Court Opinion

ID: 9476317
Source: CourtListenerOpinion
Date Created: 2023-08-05 05:52:38.861321+00
Date Added: 2024-06-11T17:45:14.581541
License: Public Domain

KOZINSKI, Circuit Judge,
with whom Circuit Judge CYNTHIA HOLCOMB HALL joins, concurring:
I join the court’s opinion because it correctly applies the law of this circuit to the case before us.1 I fear, however, that requiring the district judge to recite a formal litany before allowing a defendant to exercise his right to self-representation creates unwarranted procedural snares for already busy district courts and unduly burdens the very rights guaranteed by Faretta v. California, 422 U.S. 806, 95 S.Ct. 2525, 45 L.Ed.2d 562 (1975).
District courts are well aware of their duty under Faretta to make sure that a defendant who wants to represent himself “ ‘knows what he is doing and his choice is made with eyes open.’ ” Faretta, 422 U.S. at 835, 95 S.Ct. at 2541 (quoting Adams v. United States ex rel. McCann, 317 U.S. 269, 279, 63 S.Ct. 236, 242, 87 L.Ed. 268 (1942)). District judges deal with criminal defendants every day. They are in the best position to evaluate whether the defendant’s decision is made knowingly and intelligently: They can consider the level of understanding demonstrated by the defendant, his background and prior experience with the legal system, the deliberation with which he has made the decision to proceed without counsel and his seriousness of purpose. We ought to give a district judge’s determination greater deference and rely far less on rote recitation of mechanical formulas.2
I am also concerned that requiring judge and defendant to engage in a verbal minuet may, in many cases, unduly inhibit the defendant from exercising his rights under Faretta. We must not lose sight of the fact that “[t]he right to defend is given directly to the accused; for it is he who suffers the consequences if the defense fails.” Faretta, 422 U.S. at 819-20, 95 S.Ct. at 2533-34. What inquiry is to be made and the degree to which it should be pressed is a matter best left to the district judge.
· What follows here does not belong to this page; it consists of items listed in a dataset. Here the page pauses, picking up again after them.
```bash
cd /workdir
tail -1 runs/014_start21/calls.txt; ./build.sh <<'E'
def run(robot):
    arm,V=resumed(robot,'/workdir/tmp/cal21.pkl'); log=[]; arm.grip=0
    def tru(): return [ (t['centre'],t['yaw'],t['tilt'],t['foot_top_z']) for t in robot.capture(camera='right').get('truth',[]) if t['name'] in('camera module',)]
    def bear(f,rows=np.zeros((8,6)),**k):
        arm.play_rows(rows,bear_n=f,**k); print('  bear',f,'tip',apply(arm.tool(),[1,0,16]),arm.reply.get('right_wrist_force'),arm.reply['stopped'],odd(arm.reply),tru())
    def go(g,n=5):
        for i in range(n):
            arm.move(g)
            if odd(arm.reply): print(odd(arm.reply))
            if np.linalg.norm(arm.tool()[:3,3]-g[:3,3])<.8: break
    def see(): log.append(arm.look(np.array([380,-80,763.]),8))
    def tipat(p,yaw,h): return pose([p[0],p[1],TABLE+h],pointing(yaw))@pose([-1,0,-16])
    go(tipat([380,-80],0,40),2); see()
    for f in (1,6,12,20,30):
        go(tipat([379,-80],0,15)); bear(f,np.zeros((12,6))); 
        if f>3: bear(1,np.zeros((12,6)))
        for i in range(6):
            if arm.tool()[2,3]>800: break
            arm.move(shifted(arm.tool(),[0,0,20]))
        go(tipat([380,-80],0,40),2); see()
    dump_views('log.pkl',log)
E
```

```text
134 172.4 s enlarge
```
Criminal defendants may construe a detailed enumeration of the dangers and pitfalls of proceeding without counsel as a *1491warning that, if they choose to represent themselves anyway, the court will be disposed against them. Criminal proceedings are inherently intimidating and, despite the careful efforts of district judges, defendants may well perceive a formal litany by the district court as a veiled threat. We should allow district judges to dispense with all or part of the litany whenever they see good reason for doing so.
Appellate judges are fond of inventing formulas, tests and rules to constrain trial courts. Unable to participate in trial litigation directly, they gaze upon it with suspicion from a distance — a height, some would insist. The realities of the courtroom — the dozens of details that a district judge is able to absorb, assimilate and consider — escape appellate scrutiny simply because the reporter can capture only the words spoken, not the inflection with which they are delivered or the look (or absence thereof) that may accompany them. Consigned to watching the courtroom’s dramas flicker by like shadows on a cave wall, appellate judges are wont to seek clarity by forcing the actors to take exaggerated, stylized steps that leave images sufficiently distinctive to be examined and reviewed on a cold record.
This faith in procedural choreography is, in my view, fundamentally flawed. Appellate courts cannot foresee all contingencies; they cannot reduce every conceivable factor to a neat formula, nor anticipate every factual nuance a district judge might grasp by being there, able to hear, speak and observe. Nor can procedural incantations fulfill the lofty aspirations appellate judges have for them. A colloquy conducted in a rote and mechanical fashion, like a Miranda warning given in a disinterested tone, may look reassuring on the record but will do little to protect the rights of the accused. And, ritual has its costs; it is inflexible by nature and may as often defeat the ends it is designed to advance as serve them.
Appellate judges should be aware of their limitations. They can guide and review, but they cannot run the show. The task of safeguarding the rights of criminal defendants ultimately rests with the experienced men and women who preside in our district courts. , We should let them do their jobs.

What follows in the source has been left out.